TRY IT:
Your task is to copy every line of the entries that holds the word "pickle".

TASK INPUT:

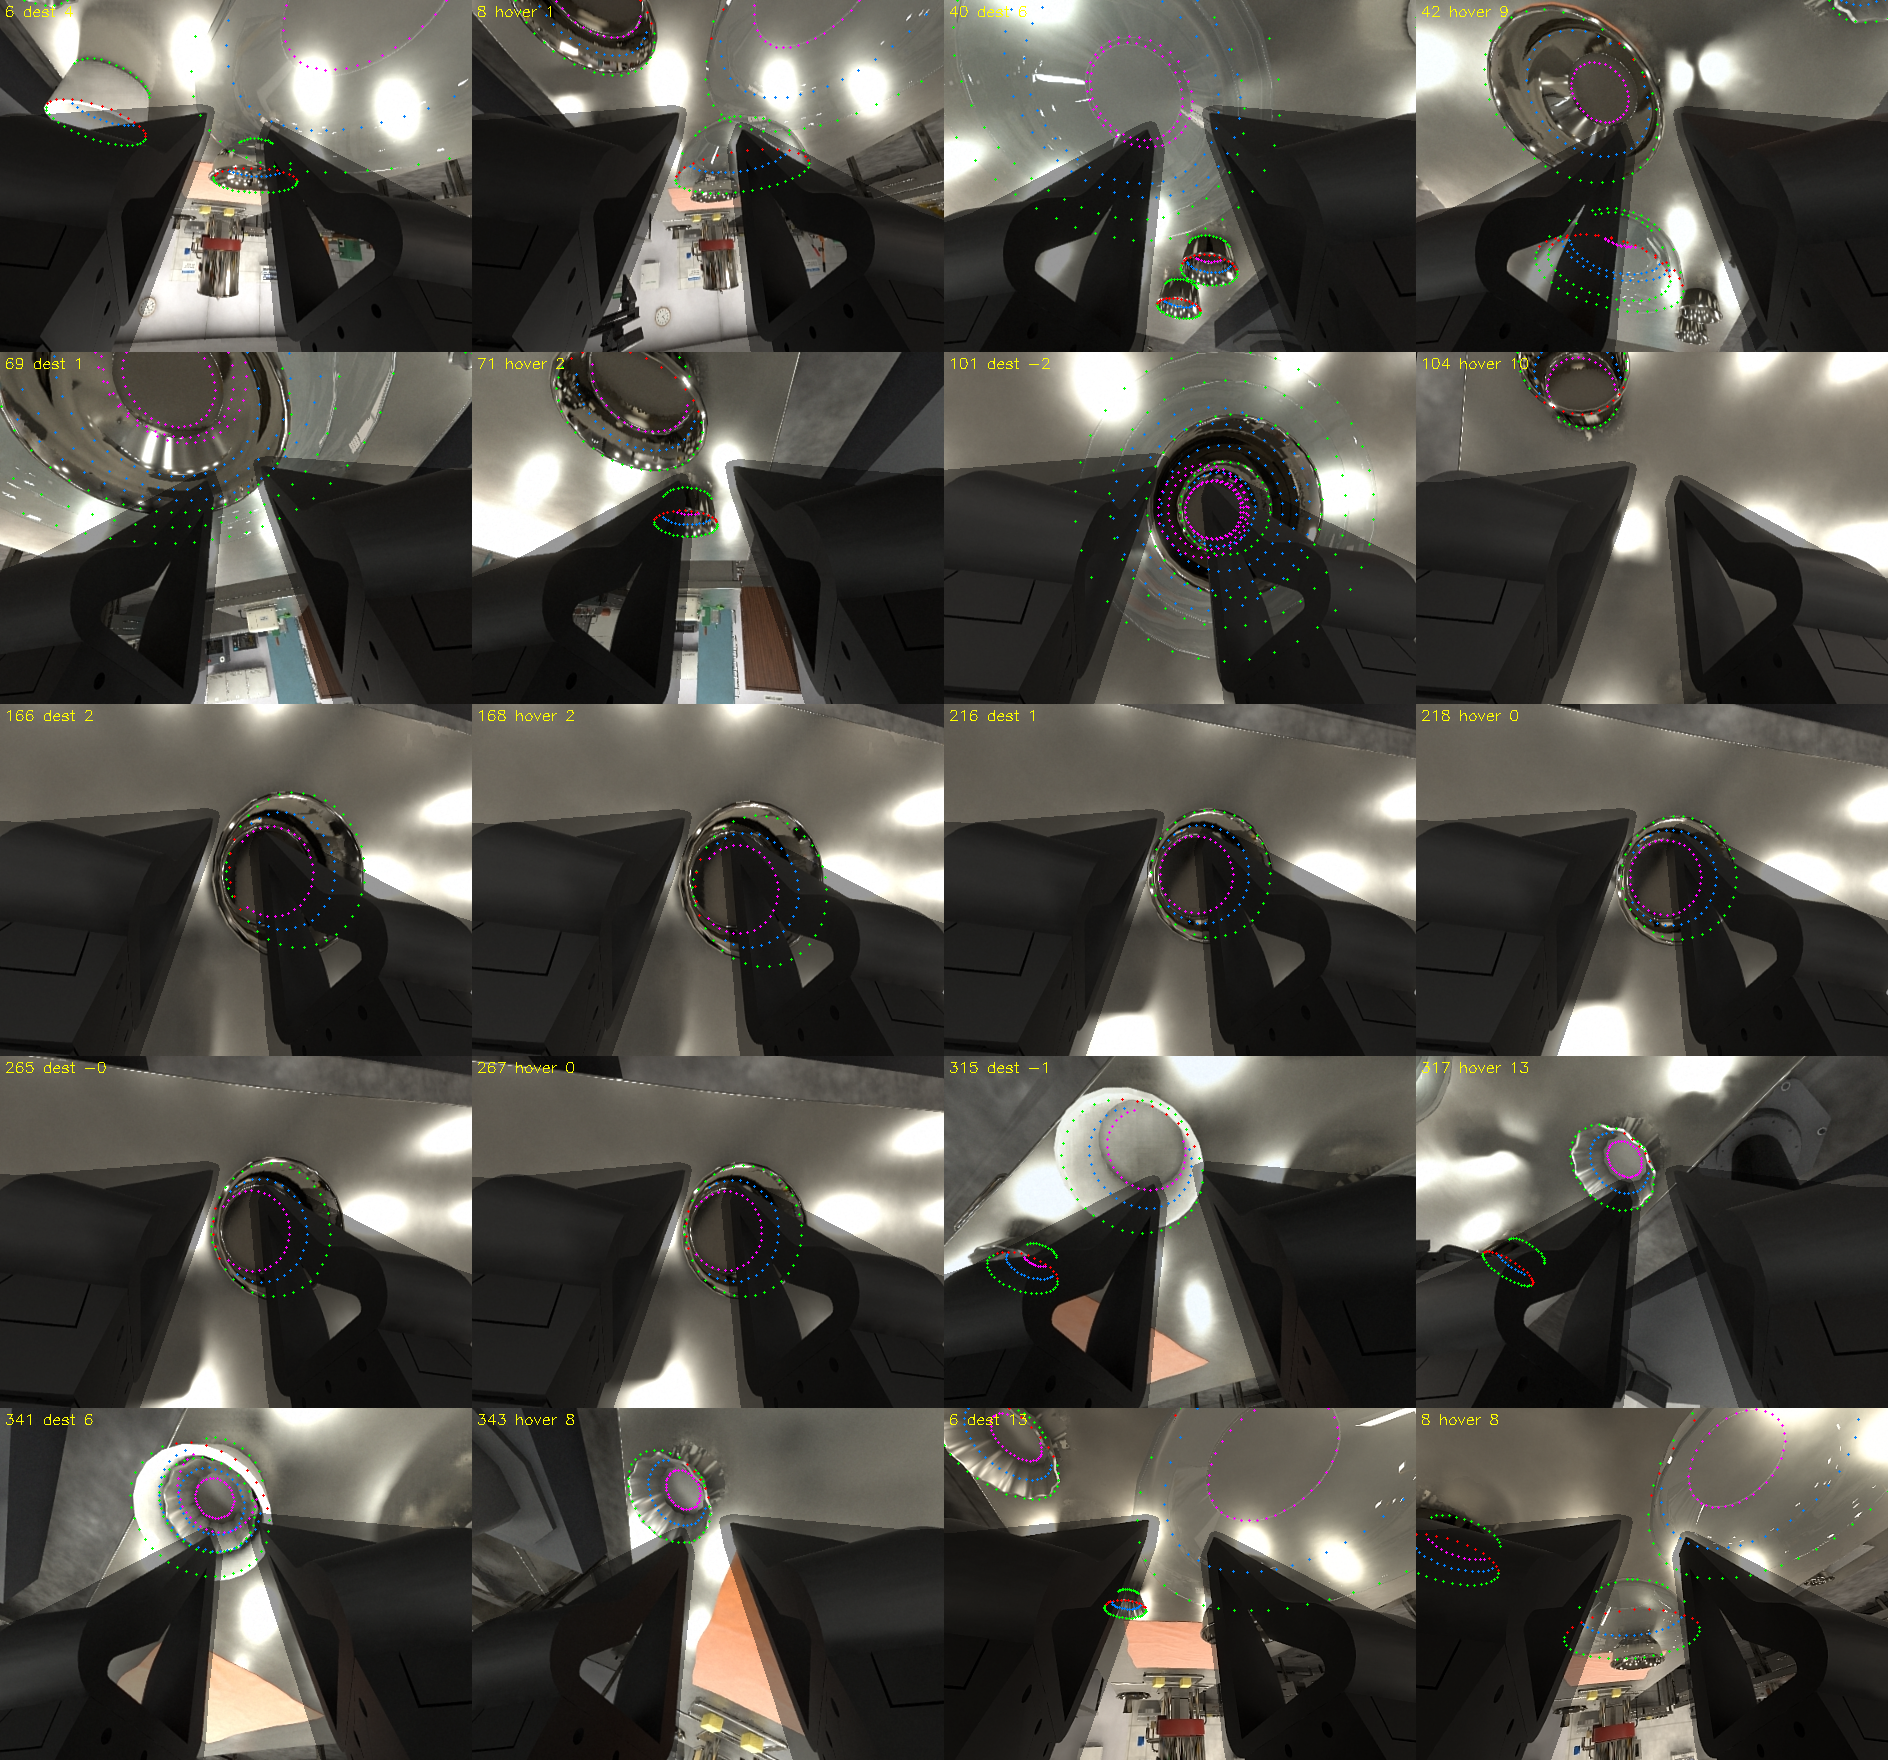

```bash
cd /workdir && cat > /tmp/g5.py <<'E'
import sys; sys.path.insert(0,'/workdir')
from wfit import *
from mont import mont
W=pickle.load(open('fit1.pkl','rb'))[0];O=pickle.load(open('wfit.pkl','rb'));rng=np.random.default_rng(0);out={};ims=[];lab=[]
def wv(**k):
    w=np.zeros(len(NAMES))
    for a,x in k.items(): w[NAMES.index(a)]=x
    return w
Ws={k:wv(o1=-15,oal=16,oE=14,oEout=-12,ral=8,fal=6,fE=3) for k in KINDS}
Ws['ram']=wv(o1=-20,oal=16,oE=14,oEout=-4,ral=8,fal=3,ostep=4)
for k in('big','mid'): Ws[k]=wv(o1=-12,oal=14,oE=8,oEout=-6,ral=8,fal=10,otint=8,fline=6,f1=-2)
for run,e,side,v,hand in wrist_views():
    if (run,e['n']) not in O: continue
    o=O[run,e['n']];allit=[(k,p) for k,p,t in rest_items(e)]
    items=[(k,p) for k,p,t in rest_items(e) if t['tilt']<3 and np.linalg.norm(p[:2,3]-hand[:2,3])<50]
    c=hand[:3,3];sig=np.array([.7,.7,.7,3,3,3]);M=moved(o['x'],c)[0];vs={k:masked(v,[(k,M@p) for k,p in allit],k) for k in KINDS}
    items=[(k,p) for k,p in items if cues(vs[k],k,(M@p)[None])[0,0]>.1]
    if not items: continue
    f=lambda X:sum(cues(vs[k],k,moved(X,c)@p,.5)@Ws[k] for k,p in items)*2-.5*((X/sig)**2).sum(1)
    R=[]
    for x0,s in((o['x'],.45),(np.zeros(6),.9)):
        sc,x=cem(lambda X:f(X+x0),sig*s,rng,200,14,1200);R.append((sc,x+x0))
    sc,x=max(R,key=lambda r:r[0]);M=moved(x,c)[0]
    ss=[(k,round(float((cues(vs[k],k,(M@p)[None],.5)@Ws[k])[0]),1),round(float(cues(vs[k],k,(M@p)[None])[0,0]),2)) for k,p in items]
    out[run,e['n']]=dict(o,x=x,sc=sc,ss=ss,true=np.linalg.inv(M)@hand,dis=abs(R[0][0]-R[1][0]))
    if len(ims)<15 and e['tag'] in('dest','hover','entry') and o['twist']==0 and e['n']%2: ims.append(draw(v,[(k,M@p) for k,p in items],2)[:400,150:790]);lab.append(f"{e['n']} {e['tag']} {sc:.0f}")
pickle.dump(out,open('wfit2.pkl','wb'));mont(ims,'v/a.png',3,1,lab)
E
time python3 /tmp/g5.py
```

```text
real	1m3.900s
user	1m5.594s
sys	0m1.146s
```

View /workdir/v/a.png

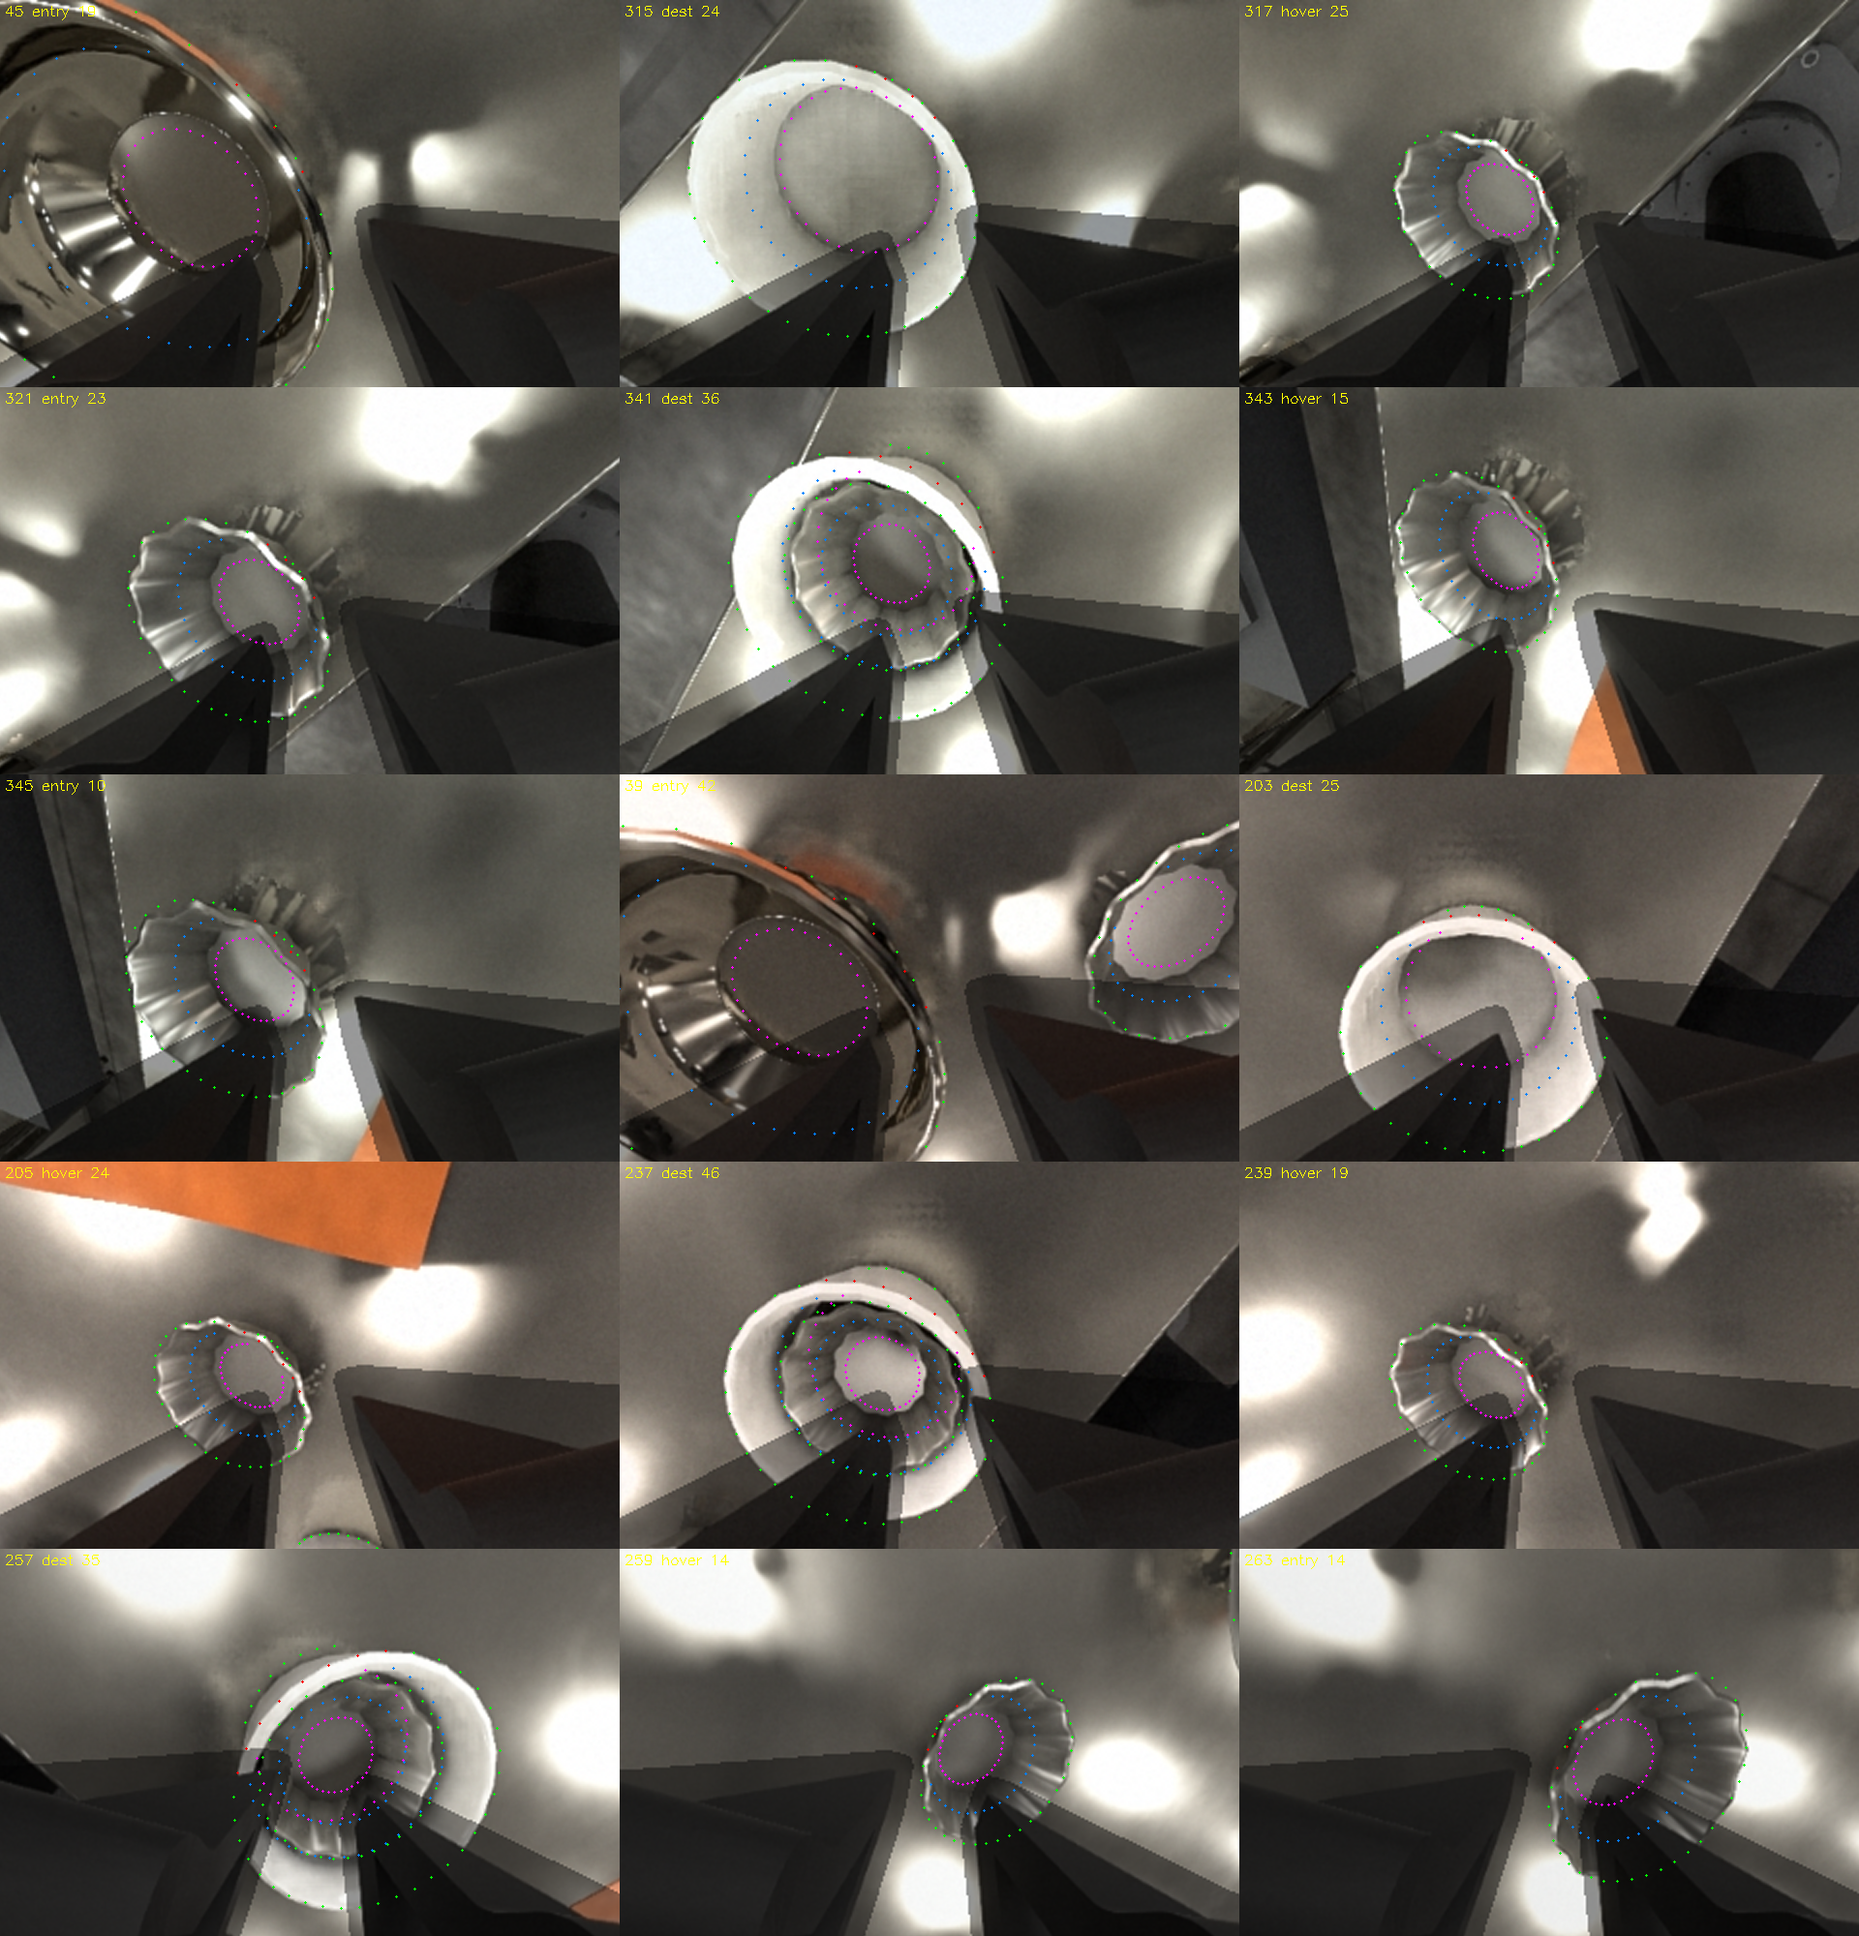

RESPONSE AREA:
W=pickle.load(open('fit1.pkl','rb'))[0];O=pickle.load(open('wfit.pkl','rb'));rng=np.random.default_rng(0);out={};ims=[];lab=[]
pickle.dump(out,open('wfit2.pkl','wb'));mont(ims,'v/a.png',3,1,lab)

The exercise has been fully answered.